Archeologia Viva n. 14 – novembre/dicembre 1990
pp. 22-31

di Paola Pelagatti e Clementina Sforzini

Un “parente terribile” di Napoleone dalla vivace curiosità intellettuale ma oberato da problemi economici e un puntuale e tenace studioso alsaziano futuro pilastro dell’archeologia algerina

scavarono entrambi nel celebre sito etrusco il secolo scorso

Volendo riassumere con una schematica formuletta la storia della scoperta della “fortuna” degli Etruschi, possiamo dire che essa si situa, e quasi si identifica, nel Granducato di Toscana fino al XVIII secolo e poi nello Stato Pontificio del XIX secolo.

Alla Toscana spetta infatti il primato della ricoperta degli Etruschi nel ‘600, e per tutto il ‘700 essa è all’avanguardia nel processo di recupero del mondo etrusco.

Tra la fine del ‘700 e i primi dell’800 si assiste invece a un completo mutamento. In Toscana l’interesse per gli Etruschi rallenta stancamente, non alimentato da nuovi stimoli, mentre lo Stato Pontificio vive il fenomeno della “esplosione” dell’etruscheria (non ancora etruscologia), di cui diviene il protagonista.

Le prime casuali scoperte innescano quel meccanismo di interesse verso gli Etruschi già vissuto prima in Etruria settentrionale e danno l’avvio a ricerche e scavi su vasta scala, con risultati entusiasmanti. L’attenzione si sposta poi dall’Etruria settentrionale ai centri dell’Etruria meridionale, fino ad allora pressoché completamente ignorati, a parte il caso di Tarquinia.

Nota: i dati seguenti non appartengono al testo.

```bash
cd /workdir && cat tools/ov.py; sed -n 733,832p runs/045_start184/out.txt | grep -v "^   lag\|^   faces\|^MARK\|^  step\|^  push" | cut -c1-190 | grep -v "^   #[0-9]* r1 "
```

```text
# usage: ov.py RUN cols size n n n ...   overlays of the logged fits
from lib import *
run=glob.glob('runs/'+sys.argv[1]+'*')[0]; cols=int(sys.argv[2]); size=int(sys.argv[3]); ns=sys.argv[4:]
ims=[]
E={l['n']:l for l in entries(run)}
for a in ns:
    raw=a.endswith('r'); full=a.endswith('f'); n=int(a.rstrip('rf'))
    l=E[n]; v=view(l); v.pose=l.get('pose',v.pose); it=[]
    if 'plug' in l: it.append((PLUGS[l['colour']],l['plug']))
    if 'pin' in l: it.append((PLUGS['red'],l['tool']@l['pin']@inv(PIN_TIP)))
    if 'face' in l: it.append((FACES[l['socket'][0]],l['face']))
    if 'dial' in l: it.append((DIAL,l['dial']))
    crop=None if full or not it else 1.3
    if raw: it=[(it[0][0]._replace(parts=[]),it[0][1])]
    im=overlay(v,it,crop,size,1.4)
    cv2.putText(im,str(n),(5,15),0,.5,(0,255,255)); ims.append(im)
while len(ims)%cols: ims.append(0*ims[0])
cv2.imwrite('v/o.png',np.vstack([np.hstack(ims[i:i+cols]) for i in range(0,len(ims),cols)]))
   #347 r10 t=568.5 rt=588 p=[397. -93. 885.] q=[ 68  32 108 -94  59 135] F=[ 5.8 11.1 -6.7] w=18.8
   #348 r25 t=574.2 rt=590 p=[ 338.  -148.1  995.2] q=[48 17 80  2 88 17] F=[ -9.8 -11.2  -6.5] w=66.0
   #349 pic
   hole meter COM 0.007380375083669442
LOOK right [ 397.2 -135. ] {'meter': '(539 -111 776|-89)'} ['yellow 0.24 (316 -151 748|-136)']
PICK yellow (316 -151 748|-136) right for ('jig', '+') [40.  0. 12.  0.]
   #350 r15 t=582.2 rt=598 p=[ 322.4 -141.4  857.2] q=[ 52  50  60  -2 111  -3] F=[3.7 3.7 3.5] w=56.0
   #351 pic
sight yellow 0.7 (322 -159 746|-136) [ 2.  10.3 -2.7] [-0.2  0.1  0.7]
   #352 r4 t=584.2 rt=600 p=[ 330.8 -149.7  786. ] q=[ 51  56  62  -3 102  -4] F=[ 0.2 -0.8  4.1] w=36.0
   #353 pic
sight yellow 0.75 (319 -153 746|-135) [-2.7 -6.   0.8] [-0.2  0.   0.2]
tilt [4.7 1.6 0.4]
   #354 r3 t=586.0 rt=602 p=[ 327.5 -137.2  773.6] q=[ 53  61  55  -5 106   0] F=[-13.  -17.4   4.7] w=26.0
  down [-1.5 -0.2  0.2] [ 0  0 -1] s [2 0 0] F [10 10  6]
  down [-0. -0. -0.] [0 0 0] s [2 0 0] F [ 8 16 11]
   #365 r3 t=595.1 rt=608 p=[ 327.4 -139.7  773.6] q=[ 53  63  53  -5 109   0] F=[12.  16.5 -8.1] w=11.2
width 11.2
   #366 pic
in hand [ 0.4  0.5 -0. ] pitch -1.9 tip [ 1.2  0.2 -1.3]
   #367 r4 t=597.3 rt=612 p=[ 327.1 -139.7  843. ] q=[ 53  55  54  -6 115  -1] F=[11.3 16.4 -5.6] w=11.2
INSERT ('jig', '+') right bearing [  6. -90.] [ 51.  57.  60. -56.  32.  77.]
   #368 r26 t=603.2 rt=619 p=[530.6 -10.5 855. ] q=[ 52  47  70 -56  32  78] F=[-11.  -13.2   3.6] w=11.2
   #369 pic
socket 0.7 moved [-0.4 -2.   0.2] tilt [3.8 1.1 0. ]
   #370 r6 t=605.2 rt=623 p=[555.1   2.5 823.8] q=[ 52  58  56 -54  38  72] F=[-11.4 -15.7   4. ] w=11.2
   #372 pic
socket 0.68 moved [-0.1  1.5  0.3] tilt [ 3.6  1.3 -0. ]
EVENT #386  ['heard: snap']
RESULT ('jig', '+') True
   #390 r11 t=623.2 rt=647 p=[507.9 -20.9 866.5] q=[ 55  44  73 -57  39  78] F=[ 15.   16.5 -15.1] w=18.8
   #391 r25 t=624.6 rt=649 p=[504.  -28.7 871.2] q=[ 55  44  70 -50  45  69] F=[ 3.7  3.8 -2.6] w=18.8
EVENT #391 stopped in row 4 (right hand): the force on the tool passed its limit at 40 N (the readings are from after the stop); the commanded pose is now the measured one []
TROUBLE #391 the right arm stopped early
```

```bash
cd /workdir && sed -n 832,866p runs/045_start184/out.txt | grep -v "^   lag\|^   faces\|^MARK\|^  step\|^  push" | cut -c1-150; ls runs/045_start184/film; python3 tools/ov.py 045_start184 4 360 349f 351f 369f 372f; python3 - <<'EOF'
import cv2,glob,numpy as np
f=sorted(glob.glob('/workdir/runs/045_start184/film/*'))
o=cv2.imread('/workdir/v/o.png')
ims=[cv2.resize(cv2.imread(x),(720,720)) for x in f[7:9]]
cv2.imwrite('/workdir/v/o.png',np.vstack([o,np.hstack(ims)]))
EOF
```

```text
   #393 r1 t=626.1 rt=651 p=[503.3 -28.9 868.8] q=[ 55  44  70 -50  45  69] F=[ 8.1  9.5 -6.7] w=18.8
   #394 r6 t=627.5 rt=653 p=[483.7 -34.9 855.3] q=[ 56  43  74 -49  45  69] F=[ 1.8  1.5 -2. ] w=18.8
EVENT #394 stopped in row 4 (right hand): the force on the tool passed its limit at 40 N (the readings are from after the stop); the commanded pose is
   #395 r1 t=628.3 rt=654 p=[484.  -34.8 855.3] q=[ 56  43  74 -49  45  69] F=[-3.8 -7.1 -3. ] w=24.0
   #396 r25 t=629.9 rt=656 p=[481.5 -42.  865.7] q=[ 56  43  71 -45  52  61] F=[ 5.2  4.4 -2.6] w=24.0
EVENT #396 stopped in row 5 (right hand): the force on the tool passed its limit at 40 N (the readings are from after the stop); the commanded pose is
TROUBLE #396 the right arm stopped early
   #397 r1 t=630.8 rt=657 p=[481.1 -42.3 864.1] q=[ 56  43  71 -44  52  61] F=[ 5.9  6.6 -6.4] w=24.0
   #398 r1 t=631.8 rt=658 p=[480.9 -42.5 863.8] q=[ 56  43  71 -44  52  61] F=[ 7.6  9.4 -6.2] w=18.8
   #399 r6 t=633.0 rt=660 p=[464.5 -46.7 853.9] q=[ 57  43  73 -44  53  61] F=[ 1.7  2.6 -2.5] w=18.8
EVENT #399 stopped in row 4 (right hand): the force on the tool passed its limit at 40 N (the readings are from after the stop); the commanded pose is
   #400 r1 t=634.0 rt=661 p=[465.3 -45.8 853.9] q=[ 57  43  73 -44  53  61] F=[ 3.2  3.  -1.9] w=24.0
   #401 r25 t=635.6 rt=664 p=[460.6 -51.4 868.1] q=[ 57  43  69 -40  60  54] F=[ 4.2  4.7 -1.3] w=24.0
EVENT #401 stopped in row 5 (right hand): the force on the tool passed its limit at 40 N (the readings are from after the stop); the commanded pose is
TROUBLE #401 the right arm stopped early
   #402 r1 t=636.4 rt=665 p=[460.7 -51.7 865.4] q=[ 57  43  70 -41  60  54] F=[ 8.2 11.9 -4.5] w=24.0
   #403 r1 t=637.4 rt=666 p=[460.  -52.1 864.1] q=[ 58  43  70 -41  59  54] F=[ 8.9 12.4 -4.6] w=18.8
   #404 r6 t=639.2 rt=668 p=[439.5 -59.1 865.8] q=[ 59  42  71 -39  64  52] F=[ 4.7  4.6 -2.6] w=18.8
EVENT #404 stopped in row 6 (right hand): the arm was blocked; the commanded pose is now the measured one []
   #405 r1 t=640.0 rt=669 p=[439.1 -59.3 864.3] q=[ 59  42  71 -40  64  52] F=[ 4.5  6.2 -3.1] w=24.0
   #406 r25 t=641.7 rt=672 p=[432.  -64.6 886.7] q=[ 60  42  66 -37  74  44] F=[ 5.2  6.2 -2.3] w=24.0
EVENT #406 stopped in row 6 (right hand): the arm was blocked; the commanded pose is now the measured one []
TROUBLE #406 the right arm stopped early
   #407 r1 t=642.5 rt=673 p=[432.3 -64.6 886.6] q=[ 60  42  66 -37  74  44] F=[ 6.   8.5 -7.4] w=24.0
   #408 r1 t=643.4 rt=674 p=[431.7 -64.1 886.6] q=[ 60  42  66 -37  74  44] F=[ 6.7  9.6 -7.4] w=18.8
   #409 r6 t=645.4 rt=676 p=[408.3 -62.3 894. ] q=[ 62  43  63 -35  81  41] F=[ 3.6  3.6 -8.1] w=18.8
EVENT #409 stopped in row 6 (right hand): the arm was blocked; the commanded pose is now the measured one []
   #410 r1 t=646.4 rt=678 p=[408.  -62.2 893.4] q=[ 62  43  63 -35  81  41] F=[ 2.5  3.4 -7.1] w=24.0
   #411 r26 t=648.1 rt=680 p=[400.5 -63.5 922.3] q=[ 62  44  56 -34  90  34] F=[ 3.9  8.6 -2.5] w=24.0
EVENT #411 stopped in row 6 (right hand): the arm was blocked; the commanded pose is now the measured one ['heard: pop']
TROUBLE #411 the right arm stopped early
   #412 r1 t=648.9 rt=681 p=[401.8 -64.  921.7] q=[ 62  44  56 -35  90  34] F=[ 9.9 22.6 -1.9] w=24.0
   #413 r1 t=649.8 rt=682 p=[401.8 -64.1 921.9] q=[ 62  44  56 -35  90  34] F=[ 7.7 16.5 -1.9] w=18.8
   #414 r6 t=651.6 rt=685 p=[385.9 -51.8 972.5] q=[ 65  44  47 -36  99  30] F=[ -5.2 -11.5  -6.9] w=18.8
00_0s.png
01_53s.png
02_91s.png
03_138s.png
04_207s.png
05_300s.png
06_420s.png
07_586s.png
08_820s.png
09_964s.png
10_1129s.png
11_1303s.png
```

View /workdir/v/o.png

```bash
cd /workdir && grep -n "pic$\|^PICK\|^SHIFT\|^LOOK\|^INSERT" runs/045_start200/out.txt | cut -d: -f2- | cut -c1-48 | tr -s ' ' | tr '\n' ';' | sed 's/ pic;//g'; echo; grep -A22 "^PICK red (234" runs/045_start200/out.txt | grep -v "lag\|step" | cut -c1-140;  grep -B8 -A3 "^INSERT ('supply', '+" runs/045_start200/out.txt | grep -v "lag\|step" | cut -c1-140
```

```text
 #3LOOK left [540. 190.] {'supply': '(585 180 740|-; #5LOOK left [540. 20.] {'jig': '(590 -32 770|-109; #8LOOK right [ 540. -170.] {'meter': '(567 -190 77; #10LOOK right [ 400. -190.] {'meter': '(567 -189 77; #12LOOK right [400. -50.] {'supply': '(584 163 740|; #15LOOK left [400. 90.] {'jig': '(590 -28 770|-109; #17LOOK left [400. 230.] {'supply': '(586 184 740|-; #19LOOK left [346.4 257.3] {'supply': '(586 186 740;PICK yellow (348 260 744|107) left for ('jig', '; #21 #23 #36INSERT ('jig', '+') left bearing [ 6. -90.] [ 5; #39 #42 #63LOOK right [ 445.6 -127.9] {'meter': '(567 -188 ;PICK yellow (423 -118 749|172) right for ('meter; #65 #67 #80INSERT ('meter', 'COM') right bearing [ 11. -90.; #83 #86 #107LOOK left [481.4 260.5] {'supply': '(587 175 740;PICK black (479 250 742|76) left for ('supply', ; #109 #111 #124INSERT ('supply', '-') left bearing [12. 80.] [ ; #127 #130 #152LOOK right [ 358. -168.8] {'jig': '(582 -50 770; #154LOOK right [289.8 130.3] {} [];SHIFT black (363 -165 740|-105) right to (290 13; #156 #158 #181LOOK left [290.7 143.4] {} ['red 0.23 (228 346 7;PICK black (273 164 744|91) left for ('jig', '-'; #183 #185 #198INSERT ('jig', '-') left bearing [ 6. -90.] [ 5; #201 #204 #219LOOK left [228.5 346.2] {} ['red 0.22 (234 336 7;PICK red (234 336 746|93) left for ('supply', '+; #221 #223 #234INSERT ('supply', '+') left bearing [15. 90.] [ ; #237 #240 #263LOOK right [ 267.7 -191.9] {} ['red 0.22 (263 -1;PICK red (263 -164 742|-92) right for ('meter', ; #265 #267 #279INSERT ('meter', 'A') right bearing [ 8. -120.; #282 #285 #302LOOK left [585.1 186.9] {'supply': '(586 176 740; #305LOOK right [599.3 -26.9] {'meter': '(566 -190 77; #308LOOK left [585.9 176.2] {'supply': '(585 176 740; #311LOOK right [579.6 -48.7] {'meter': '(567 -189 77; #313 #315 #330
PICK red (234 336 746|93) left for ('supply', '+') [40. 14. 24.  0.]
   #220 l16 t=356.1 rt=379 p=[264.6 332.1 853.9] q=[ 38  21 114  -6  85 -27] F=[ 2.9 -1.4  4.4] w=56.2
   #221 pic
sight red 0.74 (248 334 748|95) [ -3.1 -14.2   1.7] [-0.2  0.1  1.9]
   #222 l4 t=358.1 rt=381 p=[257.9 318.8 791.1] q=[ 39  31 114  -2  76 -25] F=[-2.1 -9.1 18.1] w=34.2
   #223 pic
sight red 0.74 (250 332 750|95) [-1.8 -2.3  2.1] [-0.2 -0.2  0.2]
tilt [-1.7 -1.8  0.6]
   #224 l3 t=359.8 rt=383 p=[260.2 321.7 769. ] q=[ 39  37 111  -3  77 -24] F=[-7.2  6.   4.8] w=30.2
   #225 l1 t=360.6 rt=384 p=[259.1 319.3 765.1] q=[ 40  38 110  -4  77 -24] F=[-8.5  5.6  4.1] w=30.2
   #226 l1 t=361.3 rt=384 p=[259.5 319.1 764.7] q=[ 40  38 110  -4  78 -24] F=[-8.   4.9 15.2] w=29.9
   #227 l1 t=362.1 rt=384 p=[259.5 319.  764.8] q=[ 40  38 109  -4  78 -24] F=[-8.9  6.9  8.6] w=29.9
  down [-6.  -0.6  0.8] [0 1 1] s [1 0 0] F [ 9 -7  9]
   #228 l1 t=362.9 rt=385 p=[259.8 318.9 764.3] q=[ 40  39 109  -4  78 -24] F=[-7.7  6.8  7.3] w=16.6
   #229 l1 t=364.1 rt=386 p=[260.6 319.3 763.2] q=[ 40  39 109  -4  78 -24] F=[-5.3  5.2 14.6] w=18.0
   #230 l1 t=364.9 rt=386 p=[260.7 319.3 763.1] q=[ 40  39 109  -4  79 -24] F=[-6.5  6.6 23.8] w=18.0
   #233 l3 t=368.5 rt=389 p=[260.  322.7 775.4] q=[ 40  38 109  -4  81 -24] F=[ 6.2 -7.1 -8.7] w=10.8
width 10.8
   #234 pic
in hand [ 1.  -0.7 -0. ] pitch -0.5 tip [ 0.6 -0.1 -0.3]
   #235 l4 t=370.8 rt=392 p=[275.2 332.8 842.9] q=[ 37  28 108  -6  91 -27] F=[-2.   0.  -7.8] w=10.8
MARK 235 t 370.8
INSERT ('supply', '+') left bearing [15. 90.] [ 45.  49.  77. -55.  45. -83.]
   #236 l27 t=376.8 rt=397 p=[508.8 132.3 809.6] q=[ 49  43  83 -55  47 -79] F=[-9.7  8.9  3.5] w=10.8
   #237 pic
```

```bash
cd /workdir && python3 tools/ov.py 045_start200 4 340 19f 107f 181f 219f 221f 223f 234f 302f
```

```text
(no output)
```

Nel volgere di pochi anni rinascono Vulci, Tarquinia, Cerveteri, le cui necropoli sembrano inesauribili

Il primo quarto dell’800 vede il susseguirsi si scoperte clamorose, soprattutto a Tarquinia, con la pittura funeraria, e a Vulci, dove la ricchezza e la raffinata complessità della cultura etrusca sono rivelate dalle necropoli.

L’esplorazione delle necropoli vulcenti produce infatti risultati eccezionali: sculture in pietra, bronzi, oreficerie, ceramiche, e gli infiniti vasi dipinti della più bella epoca dell’arte greca, il cui successo immediato avrà grande risonanza.

Dominano il panorama delle ricerche alcune tra le figure più interessanti dell’epoca: dalla famiglia Campanari a Luciano Bonaparte principe di Canino – forse il personaggio più singolare fra quelli che hanno legato il proprio nome alla esplorazione di Vulci – da Alessandro François a Noel des Verges, con i quali a metà del secolo XIX si chiude la fase “pionieristica” degli scavi vulcenti, siglata dalla scoperta della Tomba François nel 1857. […]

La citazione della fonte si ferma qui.